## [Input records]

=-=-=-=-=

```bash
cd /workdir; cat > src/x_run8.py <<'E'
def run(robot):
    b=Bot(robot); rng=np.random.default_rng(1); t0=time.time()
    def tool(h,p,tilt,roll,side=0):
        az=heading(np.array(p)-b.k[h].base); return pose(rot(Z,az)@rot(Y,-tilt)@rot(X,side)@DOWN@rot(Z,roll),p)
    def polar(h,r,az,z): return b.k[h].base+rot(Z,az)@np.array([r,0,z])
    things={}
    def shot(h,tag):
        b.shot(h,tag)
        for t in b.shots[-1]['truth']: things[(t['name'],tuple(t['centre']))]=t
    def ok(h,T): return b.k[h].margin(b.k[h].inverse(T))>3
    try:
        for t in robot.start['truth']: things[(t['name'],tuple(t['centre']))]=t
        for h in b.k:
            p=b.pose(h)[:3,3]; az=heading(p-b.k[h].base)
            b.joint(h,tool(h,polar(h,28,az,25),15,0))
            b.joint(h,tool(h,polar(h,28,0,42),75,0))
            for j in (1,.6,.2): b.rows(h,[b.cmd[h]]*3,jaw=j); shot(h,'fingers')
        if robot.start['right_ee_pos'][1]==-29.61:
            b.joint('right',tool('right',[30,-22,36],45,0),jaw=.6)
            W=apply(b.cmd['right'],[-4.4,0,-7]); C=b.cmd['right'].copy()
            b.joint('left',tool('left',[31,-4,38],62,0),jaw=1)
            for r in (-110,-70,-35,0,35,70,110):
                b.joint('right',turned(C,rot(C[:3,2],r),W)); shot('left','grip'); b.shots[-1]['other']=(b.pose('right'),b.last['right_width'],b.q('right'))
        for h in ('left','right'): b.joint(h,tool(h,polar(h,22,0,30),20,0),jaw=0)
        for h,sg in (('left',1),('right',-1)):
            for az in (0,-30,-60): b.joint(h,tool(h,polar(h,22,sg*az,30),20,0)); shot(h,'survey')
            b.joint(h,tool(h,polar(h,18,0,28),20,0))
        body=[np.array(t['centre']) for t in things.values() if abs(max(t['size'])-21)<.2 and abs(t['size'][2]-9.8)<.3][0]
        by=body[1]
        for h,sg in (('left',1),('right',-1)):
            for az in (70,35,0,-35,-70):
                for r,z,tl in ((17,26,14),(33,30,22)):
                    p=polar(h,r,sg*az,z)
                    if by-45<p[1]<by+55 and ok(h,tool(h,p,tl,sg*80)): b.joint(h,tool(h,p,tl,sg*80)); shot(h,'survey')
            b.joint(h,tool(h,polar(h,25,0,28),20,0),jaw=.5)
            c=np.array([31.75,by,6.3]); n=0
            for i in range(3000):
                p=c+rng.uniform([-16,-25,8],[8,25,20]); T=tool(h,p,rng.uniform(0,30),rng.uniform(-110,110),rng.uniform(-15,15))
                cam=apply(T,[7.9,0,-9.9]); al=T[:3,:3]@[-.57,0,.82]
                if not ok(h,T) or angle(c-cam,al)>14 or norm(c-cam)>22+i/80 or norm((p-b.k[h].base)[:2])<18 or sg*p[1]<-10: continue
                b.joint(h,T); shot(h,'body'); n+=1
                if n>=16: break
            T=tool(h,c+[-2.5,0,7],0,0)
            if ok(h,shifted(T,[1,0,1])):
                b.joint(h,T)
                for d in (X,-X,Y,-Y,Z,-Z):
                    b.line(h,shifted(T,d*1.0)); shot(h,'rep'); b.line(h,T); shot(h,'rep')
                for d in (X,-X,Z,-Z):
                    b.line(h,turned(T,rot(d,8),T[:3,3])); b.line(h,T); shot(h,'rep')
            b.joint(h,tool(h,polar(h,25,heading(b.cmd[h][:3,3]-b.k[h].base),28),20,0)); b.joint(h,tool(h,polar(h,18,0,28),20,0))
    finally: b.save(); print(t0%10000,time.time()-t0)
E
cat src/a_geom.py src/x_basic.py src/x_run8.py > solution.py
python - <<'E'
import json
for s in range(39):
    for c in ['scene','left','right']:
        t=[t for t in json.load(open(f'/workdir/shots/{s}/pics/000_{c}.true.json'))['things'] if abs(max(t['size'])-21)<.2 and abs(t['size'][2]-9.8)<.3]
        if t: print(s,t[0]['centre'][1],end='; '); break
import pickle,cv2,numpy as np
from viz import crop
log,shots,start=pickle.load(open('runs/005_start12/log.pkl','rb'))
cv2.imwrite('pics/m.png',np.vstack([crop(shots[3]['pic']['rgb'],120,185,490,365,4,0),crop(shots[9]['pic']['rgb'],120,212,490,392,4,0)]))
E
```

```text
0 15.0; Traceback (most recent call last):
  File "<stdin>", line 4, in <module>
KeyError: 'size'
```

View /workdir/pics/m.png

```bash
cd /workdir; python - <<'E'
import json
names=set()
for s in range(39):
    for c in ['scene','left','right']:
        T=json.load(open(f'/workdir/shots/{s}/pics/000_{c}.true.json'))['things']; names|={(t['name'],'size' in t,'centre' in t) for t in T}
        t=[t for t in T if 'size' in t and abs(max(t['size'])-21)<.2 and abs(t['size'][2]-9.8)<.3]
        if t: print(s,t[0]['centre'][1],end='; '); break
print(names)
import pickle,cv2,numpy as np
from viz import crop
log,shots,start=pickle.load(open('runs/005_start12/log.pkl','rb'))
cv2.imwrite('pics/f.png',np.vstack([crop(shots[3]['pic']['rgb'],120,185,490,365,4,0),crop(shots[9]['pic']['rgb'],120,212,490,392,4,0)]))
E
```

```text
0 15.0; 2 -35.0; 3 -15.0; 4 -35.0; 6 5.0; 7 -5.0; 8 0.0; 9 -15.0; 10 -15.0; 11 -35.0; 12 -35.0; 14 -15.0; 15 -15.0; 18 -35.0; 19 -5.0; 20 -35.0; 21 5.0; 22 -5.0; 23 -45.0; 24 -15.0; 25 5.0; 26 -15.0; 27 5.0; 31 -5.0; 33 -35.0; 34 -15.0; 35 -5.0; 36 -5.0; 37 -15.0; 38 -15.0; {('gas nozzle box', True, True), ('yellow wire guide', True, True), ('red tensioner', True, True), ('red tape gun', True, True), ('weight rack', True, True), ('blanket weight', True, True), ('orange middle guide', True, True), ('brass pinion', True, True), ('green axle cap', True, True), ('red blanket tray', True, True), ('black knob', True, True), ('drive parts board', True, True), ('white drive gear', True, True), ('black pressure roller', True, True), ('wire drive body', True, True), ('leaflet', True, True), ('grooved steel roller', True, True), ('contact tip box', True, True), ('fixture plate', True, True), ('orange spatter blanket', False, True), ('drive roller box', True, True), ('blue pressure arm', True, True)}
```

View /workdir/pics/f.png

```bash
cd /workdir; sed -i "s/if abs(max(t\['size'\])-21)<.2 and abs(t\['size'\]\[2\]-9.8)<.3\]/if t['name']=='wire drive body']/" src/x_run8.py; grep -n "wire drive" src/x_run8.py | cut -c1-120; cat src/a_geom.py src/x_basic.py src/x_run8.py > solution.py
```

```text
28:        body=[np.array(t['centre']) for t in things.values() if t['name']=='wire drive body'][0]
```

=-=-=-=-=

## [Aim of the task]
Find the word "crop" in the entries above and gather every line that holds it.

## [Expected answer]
from viz import crop
cv2.imwrite('pics/m.png',np.vstack([crop(shots[3]['pic']['rgb'],120,185,490,365,4,0),crop(shots[9]['pic']['rgb'],120,212,490,392,4,0)]))
from viz import crop
cv2.imwrite('pics/f.png',np.vstack([crop(shots[3]['pic']['rgb'],120,185,490,365,4,0),crop(shots[9]['pic']['rgb'],120,212,490,392,4,0)]))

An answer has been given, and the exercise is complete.